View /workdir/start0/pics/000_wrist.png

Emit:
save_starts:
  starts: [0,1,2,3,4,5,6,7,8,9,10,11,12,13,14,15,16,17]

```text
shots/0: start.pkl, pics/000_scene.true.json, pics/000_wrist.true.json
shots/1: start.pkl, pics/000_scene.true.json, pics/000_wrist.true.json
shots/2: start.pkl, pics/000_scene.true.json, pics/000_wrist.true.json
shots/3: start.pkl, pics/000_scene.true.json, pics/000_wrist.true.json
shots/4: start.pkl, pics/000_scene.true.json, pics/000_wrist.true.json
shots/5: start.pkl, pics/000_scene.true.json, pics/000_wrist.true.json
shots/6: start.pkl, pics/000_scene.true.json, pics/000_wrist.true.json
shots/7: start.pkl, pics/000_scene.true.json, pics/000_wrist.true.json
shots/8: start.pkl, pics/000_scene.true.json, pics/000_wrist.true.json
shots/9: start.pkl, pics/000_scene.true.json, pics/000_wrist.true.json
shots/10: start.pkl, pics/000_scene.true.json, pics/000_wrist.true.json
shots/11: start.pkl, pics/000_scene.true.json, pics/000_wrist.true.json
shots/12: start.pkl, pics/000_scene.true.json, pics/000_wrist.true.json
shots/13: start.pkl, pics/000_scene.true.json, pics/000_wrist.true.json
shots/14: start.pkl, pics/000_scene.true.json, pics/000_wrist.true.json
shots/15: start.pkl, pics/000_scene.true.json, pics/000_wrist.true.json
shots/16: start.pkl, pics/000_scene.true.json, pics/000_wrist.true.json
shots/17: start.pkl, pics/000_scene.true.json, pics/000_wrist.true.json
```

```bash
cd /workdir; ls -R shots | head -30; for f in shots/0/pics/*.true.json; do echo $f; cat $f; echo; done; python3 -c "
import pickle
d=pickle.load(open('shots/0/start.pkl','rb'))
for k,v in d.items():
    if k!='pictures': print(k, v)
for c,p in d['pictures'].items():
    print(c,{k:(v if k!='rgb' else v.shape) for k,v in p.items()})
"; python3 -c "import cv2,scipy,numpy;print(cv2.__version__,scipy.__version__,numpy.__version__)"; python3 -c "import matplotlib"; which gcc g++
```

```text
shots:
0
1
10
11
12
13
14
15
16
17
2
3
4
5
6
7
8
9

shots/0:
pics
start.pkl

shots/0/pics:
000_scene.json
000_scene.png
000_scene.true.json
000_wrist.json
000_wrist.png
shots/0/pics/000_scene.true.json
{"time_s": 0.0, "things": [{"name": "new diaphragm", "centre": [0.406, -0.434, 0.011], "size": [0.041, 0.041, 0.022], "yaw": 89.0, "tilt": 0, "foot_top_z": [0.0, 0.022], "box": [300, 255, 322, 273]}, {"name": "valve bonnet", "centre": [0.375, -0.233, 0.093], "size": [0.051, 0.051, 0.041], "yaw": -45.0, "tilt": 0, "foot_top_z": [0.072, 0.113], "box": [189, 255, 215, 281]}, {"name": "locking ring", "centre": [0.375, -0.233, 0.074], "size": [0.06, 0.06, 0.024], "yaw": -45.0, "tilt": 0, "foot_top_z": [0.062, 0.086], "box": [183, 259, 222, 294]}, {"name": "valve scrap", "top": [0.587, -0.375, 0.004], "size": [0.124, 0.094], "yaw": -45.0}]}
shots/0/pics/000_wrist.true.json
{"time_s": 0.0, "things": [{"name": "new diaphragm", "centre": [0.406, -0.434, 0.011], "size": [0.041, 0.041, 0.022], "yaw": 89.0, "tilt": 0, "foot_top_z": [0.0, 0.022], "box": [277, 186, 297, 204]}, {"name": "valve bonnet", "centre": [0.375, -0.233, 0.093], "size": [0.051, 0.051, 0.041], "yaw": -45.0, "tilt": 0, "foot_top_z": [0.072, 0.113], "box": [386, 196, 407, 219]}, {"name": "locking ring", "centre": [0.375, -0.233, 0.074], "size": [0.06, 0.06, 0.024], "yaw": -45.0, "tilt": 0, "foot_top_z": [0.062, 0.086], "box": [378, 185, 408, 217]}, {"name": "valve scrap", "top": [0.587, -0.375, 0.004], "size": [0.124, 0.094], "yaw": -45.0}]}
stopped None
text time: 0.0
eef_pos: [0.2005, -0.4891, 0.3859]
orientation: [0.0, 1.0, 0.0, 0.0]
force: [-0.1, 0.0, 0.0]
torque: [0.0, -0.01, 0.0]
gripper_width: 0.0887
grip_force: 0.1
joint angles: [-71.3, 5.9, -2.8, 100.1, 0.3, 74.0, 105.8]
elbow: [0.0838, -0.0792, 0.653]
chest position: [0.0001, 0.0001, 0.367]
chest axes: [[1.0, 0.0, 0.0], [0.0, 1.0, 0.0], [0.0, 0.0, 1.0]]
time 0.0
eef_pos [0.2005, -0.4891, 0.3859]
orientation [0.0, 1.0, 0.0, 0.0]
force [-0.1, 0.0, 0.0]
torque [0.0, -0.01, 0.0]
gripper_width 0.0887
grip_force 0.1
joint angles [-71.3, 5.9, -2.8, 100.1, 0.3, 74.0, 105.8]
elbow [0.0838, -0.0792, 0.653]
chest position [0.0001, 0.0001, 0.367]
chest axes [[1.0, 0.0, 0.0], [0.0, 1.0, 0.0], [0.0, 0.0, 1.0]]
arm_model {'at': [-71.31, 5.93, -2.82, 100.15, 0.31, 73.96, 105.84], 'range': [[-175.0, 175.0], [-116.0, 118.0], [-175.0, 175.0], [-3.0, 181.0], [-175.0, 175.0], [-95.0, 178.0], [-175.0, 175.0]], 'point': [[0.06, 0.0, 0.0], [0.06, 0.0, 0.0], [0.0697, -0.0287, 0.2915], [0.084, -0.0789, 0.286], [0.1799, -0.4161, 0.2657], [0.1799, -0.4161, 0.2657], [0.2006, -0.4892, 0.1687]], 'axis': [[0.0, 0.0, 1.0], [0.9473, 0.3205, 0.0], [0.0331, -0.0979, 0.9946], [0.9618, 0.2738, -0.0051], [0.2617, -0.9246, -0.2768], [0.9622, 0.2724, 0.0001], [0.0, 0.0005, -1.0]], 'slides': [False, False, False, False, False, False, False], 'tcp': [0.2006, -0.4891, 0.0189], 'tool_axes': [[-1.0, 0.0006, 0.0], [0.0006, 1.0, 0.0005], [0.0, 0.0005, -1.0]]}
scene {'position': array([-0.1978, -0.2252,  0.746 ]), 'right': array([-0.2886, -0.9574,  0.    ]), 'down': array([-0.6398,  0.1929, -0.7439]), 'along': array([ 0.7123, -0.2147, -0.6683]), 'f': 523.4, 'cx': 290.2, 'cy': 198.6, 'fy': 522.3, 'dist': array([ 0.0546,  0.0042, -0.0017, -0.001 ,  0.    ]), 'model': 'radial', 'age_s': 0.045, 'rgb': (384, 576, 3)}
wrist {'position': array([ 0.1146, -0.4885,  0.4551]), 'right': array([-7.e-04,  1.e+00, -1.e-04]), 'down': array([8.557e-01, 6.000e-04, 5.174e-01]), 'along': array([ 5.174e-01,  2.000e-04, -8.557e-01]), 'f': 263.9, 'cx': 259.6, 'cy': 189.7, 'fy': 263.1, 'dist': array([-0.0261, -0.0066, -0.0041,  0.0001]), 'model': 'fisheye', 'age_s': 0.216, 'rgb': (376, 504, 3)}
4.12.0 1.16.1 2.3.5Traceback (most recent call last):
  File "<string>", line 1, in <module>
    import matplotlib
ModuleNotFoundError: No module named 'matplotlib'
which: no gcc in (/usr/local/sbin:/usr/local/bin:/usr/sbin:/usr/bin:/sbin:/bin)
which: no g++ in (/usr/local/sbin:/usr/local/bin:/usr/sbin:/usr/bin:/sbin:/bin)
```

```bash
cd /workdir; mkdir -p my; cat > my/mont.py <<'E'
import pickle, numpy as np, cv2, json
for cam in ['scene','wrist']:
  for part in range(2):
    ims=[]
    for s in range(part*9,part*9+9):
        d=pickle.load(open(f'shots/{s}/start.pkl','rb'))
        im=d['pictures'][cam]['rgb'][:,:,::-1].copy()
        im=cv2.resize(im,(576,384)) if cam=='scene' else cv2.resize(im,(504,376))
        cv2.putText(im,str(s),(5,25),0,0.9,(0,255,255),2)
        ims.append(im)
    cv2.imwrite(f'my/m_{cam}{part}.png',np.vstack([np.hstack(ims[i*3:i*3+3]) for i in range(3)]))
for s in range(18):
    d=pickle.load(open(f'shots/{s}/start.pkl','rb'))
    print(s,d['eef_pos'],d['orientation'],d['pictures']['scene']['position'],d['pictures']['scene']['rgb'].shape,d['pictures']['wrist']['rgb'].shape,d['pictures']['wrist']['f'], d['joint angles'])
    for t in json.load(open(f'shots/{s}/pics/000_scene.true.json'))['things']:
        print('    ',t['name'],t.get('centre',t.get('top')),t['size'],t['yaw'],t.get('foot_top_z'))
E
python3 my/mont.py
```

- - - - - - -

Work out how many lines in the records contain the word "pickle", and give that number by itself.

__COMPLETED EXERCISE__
5